Grupo Argos
- Type: Sociedad Anónima
- Traded as: BVC: GRUPOARGOS BVC: PFGRUPOARG
- Industry: Conglomerate
- Founded: 1934
- Headquarters: Medellín, Colombia
- Key people: Jorge Mario Velasquez, (CEO)
- Products: Cement, Concrete, Utilities, Real estate, Infrastructure
- Revenue: US$3.7 billion(2012)
- Net income: US$194.3 million (2012)
- Number of employees: 12,656 (2015)
- Subsidiaries: Cementos Argos Celsia Odinsa
- Website: www.grupoargos.com

= Grupo Argos =

Colombian conglomerate

Grupo Argos S.A is a Colombian conglomerate with large investments in the cement and energy industries. Its cement company Argos has operations in Colombia, the United States, Panama, Honduras and the Caribbean. Celsia, its energy company, owns hydro, thermal, and wind power generation plants in Colombia, Panama, and Costa Rica and distributes energy to more than 500.000 customers in Colombia. Grupo Argos also has investments in port facilities and real estate in Colombia.

==Cementos Argos S.A==

Cementos Argos S.A is a Colombian construction materials producer, leader in the cement market in Colombia; it is the fourth largest cement producer in Latin America, and the only producer of white cement in Colombia. Argos has investments in Panama, Honduras, Haiti and the Dominican Republic. It is the second largest concrete producer and the fourth largest cement producer in the United States and it exports cement and clinker to 27 countries around the world. Argos competes with Cemex, Votorantim Cimentos, InterCement, Holcim and other cement companies.

Argos has four ports in the U.S. and four in Colombia as well as two in Venezuela, one in Panama, on in the Dominican Republic and one in Haiti. In Colombia, Argos is the largest transporter of land cargo. Argos has 14 cement producing plants, of which 11 are located in Colombia and the rest are in Panama, Haiti and the Dominican Republic. Four of the 11 Colombian plants are located in the northern area of Colombia and are dedicated to export, while for domestic demand there are 7 plants located in the Departments of Antioquía, Cundinamarca, Valle, Boyacá, and Santander.
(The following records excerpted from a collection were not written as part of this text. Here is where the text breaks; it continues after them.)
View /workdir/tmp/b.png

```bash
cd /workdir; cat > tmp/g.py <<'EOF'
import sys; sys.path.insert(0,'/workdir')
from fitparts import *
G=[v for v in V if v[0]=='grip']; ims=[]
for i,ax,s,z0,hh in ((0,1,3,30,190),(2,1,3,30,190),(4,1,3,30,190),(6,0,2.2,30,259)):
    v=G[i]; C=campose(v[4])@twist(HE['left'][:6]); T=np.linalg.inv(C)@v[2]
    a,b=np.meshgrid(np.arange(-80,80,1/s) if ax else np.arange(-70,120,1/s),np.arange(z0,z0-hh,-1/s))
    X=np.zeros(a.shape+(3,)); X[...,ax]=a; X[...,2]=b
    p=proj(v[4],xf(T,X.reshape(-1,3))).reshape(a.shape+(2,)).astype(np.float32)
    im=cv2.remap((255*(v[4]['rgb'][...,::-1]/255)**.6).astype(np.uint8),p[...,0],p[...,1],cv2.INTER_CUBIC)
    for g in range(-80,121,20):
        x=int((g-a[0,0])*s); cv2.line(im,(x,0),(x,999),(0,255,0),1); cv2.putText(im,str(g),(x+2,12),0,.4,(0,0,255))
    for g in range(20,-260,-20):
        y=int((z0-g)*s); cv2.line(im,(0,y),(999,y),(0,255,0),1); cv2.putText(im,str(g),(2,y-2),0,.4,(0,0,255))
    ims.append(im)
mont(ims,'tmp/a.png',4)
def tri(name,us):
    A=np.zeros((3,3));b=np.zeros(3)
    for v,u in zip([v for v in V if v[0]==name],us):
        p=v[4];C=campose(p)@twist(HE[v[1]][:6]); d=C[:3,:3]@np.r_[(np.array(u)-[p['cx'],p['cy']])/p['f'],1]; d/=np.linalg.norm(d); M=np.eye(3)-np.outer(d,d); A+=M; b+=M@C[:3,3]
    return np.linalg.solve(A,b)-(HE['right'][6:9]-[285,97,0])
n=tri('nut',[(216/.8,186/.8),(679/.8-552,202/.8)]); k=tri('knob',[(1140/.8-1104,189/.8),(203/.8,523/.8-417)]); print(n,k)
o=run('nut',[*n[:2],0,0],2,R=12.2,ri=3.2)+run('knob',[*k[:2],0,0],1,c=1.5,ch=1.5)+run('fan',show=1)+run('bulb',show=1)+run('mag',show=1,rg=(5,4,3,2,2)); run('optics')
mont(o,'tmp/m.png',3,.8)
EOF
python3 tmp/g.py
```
While Colombia is where Argos produces the most cement, the United States is where Argos has its largest concrete production capacity (8.9 million cubic meters per year). There are 134 concrete production plants and 1,350 mixers. Argos' concrete production capacity in Colombia is only 1.7 million cubic meters per year, with 40 plants and 230 mixers.

In 2008, Argos had a market capitalization of over $3.5 billion US dollars and income of over $1,955 million US dollars. The geographic origin of this income is 44% from Colombia, 34% from the United States, 9% from Latin America and 13% from other businesses. In terms of business, 47% comes from concrete, 40% from cement and 13% from others.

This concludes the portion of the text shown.